That is an arrogant, offensive, bushwacking statement.
I would remind Burston to bask in the sun everyday, since he obviously can't regulate his body temperature.

"Small wonder, then, that on Thursday, when the Reform movement's Central Conference of American Rabbis, the rabbinic body of the largest demonination of religiously affiliated American Jews, announced the cancellation of a scheduled visit to the Carter Center in Atlanta, and that it would "firmly disassociate ourselves from Mr. Carter and the Carter Center," the rabbis' dominant tone was one of having been betrayed by a once-cherished ally."

Yeah, that betrayed feeling. The U.S. is familiar with it. Golda Meir and the airplane, the USS Liberty, Pollard, the dancing Mossad 9/11 watchers, the list is very long indeed....but this author is saying Carter, by telling the truth,is betraying Israel and by association, all Jews, which is interesting in that the Jews are not a race or a nation or a distinct tribe,in fact the only thing that Jews have in common with each other is Judaism, a religion.
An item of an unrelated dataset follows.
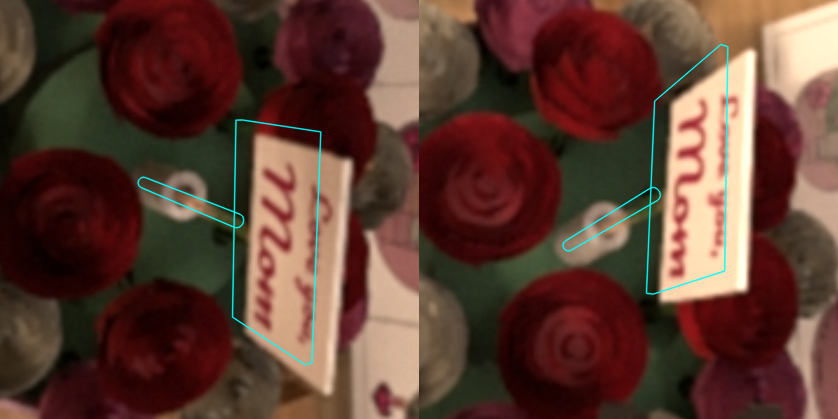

A religion whose tenets condemn the majority of actions taken by the State of Israel since 1948. And further, the author's amazing premise is that Carter's motive is...no not anti-semitism, he couldn't make that pig fly, but rather...GREED. Carter is greedy says the author, and he's selling out Israel to make a buck on his book.
Holy.......freakin........shit. :-)
That's a new low.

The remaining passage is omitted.